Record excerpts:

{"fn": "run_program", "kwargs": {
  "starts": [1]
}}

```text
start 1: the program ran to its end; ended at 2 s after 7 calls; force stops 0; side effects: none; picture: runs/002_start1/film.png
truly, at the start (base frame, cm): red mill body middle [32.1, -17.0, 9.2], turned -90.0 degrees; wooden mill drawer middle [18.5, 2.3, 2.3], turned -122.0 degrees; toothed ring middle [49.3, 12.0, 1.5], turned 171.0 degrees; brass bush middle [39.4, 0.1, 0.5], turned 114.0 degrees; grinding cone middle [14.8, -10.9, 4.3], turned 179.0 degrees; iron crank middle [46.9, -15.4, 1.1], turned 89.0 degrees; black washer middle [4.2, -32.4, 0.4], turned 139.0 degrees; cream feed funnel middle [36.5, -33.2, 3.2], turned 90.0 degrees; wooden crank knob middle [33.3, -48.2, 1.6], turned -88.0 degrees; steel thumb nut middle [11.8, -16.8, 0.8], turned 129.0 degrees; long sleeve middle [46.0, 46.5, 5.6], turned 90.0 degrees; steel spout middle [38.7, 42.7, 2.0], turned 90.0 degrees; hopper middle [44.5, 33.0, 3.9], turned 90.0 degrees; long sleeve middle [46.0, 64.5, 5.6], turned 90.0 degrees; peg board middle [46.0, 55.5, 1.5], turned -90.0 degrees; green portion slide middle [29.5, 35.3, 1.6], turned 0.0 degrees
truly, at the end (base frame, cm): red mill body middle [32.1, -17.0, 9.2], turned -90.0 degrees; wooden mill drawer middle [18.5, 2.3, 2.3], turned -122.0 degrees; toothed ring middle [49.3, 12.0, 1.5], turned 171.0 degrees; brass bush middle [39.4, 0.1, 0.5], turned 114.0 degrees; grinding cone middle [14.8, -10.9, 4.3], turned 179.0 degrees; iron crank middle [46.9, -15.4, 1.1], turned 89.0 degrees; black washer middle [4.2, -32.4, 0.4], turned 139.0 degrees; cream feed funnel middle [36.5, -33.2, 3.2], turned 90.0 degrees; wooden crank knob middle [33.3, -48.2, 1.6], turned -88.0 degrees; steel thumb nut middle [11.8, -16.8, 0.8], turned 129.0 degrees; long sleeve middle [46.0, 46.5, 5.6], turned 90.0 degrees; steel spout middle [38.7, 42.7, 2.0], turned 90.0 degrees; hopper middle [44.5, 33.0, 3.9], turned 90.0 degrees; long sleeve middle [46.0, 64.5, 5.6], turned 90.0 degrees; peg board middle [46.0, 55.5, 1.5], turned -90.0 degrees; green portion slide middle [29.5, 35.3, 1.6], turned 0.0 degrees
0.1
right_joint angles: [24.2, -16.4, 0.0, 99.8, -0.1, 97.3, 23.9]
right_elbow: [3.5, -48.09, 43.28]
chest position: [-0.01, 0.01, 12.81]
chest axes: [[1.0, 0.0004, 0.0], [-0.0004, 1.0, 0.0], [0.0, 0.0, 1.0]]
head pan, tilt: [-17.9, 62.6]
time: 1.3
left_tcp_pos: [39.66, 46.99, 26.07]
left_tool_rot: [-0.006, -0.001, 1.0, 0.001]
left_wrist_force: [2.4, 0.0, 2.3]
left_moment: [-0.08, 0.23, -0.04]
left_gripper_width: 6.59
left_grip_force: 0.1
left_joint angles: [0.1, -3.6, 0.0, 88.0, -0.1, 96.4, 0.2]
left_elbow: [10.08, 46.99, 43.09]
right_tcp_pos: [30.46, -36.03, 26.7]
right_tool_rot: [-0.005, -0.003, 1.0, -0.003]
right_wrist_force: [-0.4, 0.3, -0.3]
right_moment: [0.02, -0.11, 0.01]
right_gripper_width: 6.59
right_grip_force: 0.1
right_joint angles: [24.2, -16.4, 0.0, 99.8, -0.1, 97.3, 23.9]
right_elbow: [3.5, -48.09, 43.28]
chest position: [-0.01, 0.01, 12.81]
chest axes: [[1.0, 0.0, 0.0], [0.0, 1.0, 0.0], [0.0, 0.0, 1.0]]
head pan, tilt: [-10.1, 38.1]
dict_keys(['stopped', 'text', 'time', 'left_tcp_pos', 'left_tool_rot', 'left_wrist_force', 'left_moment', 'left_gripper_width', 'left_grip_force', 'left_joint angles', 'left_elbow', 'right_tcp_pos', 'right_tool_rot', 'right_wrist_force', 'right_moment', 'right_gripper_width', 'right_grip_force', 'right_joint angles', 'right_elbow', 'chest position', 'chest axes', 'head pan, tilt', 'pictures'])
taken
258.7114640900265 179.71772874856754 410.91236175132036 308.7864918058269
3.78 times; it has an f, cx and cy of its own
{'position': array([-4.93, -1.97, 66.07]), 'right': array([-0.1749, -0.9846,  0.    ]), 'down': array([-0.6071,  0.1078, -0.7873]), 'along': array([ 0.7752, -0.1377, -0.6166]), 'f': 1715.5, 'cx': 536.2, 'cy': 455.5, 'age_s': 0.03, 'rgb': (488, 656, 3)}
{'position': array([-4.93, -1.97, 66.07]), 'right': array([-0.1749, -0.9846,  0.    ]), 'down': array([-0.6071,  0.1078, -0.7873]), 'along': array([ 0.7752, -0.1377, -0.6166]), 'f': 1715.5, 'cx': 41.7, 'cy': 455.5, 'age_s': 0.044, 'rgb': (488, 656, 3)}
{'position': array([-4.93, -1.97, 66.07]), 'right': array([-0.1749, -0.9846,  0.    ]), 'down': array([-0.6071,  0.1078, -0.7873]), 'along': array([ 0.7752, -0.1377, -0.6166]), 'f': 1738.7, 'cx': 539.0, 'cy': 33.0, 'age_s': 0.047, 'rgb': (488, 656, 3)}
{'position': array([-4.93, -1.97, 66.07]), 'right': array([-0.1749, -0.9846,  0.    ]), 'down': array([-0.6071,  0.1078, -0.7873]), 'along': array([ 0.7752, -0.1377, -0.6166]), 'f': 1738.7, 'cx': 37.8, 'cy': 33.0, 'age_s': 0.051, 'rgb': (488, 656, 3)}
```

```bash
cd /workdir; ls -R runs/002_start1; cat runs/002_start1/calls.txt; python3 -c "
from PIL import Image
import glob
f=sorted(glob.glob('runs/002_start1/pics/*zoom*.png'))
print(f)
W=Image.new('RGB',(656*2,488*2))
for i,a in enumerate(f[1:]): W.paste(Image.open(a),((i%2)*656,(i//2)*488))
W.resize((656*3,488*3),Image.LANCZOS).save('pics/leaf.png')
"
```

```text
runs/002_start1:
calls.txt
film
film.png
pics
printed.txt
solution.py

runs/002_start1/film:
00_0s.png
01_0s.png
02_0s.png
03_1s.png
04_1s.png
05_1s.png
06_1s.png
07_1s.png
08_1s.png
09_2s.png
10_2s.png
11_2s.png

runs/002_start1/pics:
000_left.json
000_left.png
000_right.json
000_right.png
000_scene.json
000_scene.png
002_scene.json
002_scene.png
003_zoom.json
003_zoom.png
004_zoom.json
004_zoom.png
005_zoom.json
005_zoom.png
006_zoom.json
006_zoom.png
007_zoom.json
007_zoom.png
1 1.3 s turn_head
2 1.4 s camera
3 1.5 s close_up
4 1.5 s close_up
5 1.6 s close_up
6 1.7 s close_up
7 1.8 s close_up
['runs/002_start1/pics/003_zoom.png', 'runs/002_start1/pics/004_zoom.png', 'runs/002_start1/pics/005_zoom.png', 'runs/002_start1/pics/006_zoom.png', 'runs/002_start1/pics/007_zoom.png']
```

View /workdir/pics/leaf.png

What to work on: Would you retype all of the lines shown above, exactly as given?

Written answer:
{"fn": "run_program", "kwargs": {
  "starts": [1]
}}

```text
start 1: the program ran to its end; ended at 2 s after 7 calls; force stops 0; side effects: none; picture: runs/002_start1/film.png
truly, at the start (base frame, cm): red mill body middle [32.1, -17.0, 9.2], turned -90.0 degrees; wooden mill drawer middle [18.5, 2.3, 2.3], turned -122.0 degrees; toothed ring middle [49.3, 12.0, 1.5], turned 171.0 degrees; brass bush middle [39.4, 0.1, 0.5], turned 114.0 degrees; grinding cone middle [14.8, -10.9, 4.3], turned 179.0 degrees; iron crank middle [46.9, -15.4, 1.1], turned 89.0 degrees; black washer middle [4.2, -32.4, 0.4], turned 139.0 degrees; cream feed funnel middle [36.5, -33.2, 3.2], turned 90.0 degrees; wooden crank knob middle [33.3, -48.2, 1.6], turned -88.0 degrees; steel thumb nut middle [11.8, -16.8, 0.8], turned 129.0 degrees; long sleeve middle [46.0, 46.5, 5.6], turned 90.0 degrees; steel spout middle [38.7, 42.7, 2.0], turned 90.0 degrees; hopper middle [44.5, 33.0, 3.9], turned 90.0 degrees; long sleeve middle [46.0, 64.5, 5.6], turned 90.0 degrees; peg board middle [46.0, 55.5, 1.5], turned -90.0 degrees; green portion slide middle [29.5, 35.3, 1.6], turned 0.0 degrees
truly, at the end (base frame, cm): red mill body middle [32.1, -17.0, 9.2], turned -90.0 degrees; wooden mill drawer middle [18.5, 2.3, 2.3], turned -122.0 degrees; toothed ring middle [49.3, 12.0, 1.5], turned 171.0 degrees; brass bush middle [39.4, 0.1, 0.5], turned 114.0 degrees; grinding cone middle [14.8, -10.9, 4.3], turned 179.0 degrees; iron crank middle [46.9, -15.4, 1.1], turned 89.0 degrees; black washer middle [4.2, -32.4, 0.4], turned 139.0 degrees; cream feed funnel middle [36.5, -33.2, 3.2], turned 90.0 degrees; wooden crank knob middle [33.3, -48.2, 1.6], turned -88.0 degrees; steel thumb nut middle [11.8, -16.8, 0.8], turned 129.0 degrees; long sleeve middle [46.0, 46.5, 5.6], turned 90.0 degrees; steel spout middle [38.7, 42.7, 2.0], turned 90.0 degrees; hopper middle [44.5, 33.0, 3.9], turned 90.0 degrees; long sleeve middle [46.0, 64.5, 5.6], turned 90.0 degrees; peg board middle [46.0, 55.5, 1.5], turned -90.0 degrees; green portion slide middle [29.5, 35.3, 1.6], turned 0.0 degrees
0.1
right_joint angles: [24.2, -16.4, 0.0, 99.8, -0.1, 97.3, 23.9]
right_elbow: [3.5, -48.09, 43.28]
chest position: [-0.01, 0.01, 12.81]
chest axes: [[1.0, 0.0004, 0.0], [-0.0004, 1.0, 0.0], [0.0, 0.0, 1.0]]
head pan, tilt: [-17.9, 62.6]
time: 1.3
left_tcp_pos: [39.66, 46.99, 26.07]
left_tool_rot: [-0.006, -0.001, 1.0, 0.001]
left_wrist_force: [2.4, 0.0, 2.3]
left_moment: [-0.08, 0.23, -0.04]
left_gripper_width: 6.59
left_grip_force: 0.1
left_joint angles: [0.1, -3.6, 0.0, 88.0, -0.1, 96.4, 0.2]
left_elbow: [10.08, 46.99, 43.09]
right_tcp_pos: [30.46, -36.03, 26.7]
right_tool_rot: [-0.005, -0.003, 1.0, -0.003]
right_wrist_force: [-0.4, 0.3, -0.3]
right_moment: [0.02, -0.11, 0.01]
right_gripper_width: 6.59
right_grip_force: 0.1
right_joint angles: [24.2, -16.4, 0.0, 99.8, -0.1, 97.3, 23.9]
right_elbow: [3.5, -48.09, 43.28]
chest position: [-0.01, 0.01, 12.81]
chest axes: [[1.0, 0.0, 0.0], [0.0, 1.0, 0.0], [0.0, 0.0, 1.0]]
head pan, tilt: [-10.1, 38.1]
dict_keys(['stopped', 'text', 'time', 'left_tcp_pos', 'left_tool_rot', 'left_wrist_force', 'left_moment', 'left_gripper_width', 'left_grip_force', 'left_joint angles', 'left_elbow', 'right_tcp_pos', 'right_tool_rot', 'right_wrist_force', 'right_moment', 'right_gripper_width', 'right_grip_force', 'right_joint angles', 'right_elbow', 'chest position', 'chest axes', 'head pan, tilt', 'pictures'])
taken
258.7114640900265 179.71772874856754 410.91236175132036 308.7864918058269
3.78 times; it has an f, cx and cy of its own
{'position': array([-4.93, -1.97, 66.07]), 'right': array([-0.1749, -0.9846,  0.    ]), 'down': array([-0.6071,  0.1078, -0.7873]), 'along': array([ 0.7752, -0.1377, -0.6166]), 'f': 1715.5, 'cx': 536.2, 'cy': 455.5, 'age_s': 0.03, 'rgb': (488, 656, 3)}
{'position': array([-4.93, -1.97, 66.07]), 'right': array([-0.1749, -0.9846,  0.    ]), 'down': array([-0.6071,  0.1078, -0.7873]), 'along': array([ 0.7752, -0.1377, -0.6166]), 'f': 1715.5, 'cx': 41.7, 'cy': 455.5, 'age_s': 0.044, 'rgb': (488, 656, 3)}
{'position': array([-4.93, -1.97, 66.07]), 'right': array([-0.1749, -0.9846,  0.    ]), 'down': array([-0.6071,  0.1078, -0.7873]), 'along': array([ 0.7752, -0.1377, -0.6166]), 'f': 1738.7, 'cx': 539.0, 'cy': 33.0, 'age_s': 0.047, 'rgb': (488, 656, 3)}
{'position': array([-4.93, -1.97, 66.07]), 'right': array([-0.1749, -0.9846,  0.    ]), 'down': array([-0.6071,  0.1078, -0.7873]), 'along': array([ 0.7752, -0.1377, -0.6166]), 'f': 1738.7, 'cx': 37.8, 'cy': 33.0, 'age_s': 0.051, 'rgb': (488, 656, 3)}
```

```bash
cd /workdir; ls -R runs/002_start1; cat runs/002_start1/calls.txt; python3 -c "
from PIL import Image
import glob
f=sorted(glob.glob('runs/002_start1/pics/*zoom*.png'))
print(f)
W=Image.new('RGB',(656*2,488*2))
for i,a in enumerate(f[1:]): W.paste(Image.open(a),((i%2)*656,(i//2)*488))
W.resize((656*3,488*3),Image.LANCZOS).save('pics/leaf.png')
"
```

```text
runs/002_start1:
calls.txt
film
film.png
pics
printed.txt
solution.py

runs/002_start1/film:
00_0s.png
01_0s.png
02_0s.png
03_1s.png
04_1s.png
05_1s.png
06_1s.png
07_1s.png
08_1s.png
09_2s.png
10_2s.png
11_2s.png

runs/002_start1/pics:
000_left.json
000_left.png
000_right.json
000_right.png
000_scene.json
000_scene.png
002_scene.json
002_scene.png
003_zoom.json
003_zoom.png
004_zoom.json
004_zoom.png
005_zoom.json
005_zoom.png
006_zoom.json
006_zoom.png
007_zoom.json
007_zoom.png
1 1.3 s turn_head
2 1.4 s camera
3 1.5 s close_up
4 1.5 s close_up
5 1.6 s close_up
6 1.7 s close_up
7 1.8 s close_up
['runs/002_start1/pics/003_zoom.png', 'runs/002_start1/pics/004_zoom.png', 'runs/002_start1/pics/005_zoom.png', 'runs/002_start1/pics/006_zoom.png', 'runs/002_start1/pics/007_zoom.png']
```

View /workdir/pics/leaf.png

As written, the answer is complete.